Physiological role for phosphatidic acid in the translocation of the novel protein kinase C Apl II in Aplysia neurons.

作者信息

Farah Carole A, Nagakura Ikue, Weatherill Daniel, Fan Xiaotang, Sossin Wayne S

机构信息

Department of Neurology and Neurosurgery, McGill University, Montreal Neurological Institute, Montreal, Quebec H3A 2B4, Canada.

出版信息

Mol Cell Biol. 2008 Aug;28(15):4719-33. doi: 10.1128/MCB.00178-08. Epub 2008 May 27.

DOI:10.1128/MCB.00178-08
PMID:18505819
原文链接:https://pmc.ncbi.nlm.nih.gov/articles/PMC2493367/
Abstract

In Aplysia californica, the serotonin-mediated translocation of protein kinase C (PKC) Apl II to neuronal membranes is important for synaptic plasticity. The orthologue of PKC Apl II, PKCepsilon, has been reported to require phosphatidic acid (PA) in conjunction with diacylglycerol (DAG) for translocation. We find that PKC Apl II can be synergistically translocated to membranes by the combination of DAG and PA. We identify a mutation in the C1b domain (arginine 273 to histidine; PKC Apl II-R273H) that removes the effects of exogenous PA. In Aplysia neurons, the inhibition of endogenous PA production by 1-butanol inhibited the physiological translocation of PKC Apl II by serotonin in the cell body and at the synapse but not the translocation of PKC Apl II-R273H. The translocation of PKC Apl II-R273H in the absence of PA was explained by two additional effects of this mutation: (i) the mutation removed C2 domain-mediated inhibition, and (ii) the mutation decreased the concentration of DAG required for PKC Apl II translocation. We present a model in which, under physiological conditions, PA is important to activate the novel PKC Apl II both by synergizing with DAG and removing C2 domain-mediated inhibition.

摘要

在加州海兔中,血清素介导的蛋白激酶C(PKC)Apl II向神经元膜的转位对于突触可塑性很重要。
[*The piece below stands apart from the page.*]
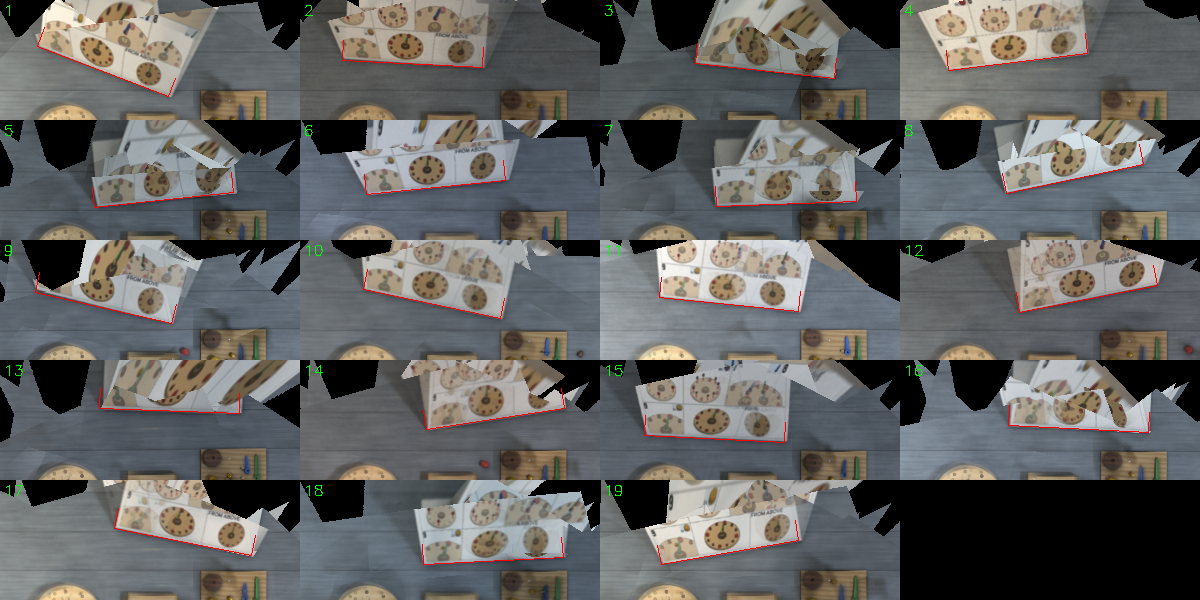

据报道,PKC Apl II的同源物PKCepsilon转位需要磷脂酸(PA)与二酰基甘油(DAG)协同作用。我们发现PKC Apl II可通过DAG和PA的组合协同转位至膜上。我们在C1b结构域中鉴定出一个突变(精氨酸273突变为组氨酸;PKC Apl II-R273H),该突变消除了外源性PA的作用。在海兔神经元中,1-丁醇对内源性PA产生的抑制作用抑制了血清素在细胞体和突触处诱导的PKC Apl II的生理性转位,但对PKC Apl II-R273H的转位没有影响。在没有PA的情况下PKC Apl II-R273H的转位可由该突变的另外两种效应来解释:(i)该突变消除了C2结构域介导的抑制作用;(ii)该突变降低了PKC Apl II转位所需的DAG浓度。我们提出了一个模型,在生理条件下,PA通过与DAG协同作用并消除C2结构域介导的抑制作用来激活新型PKC Apl II,这一点很重要。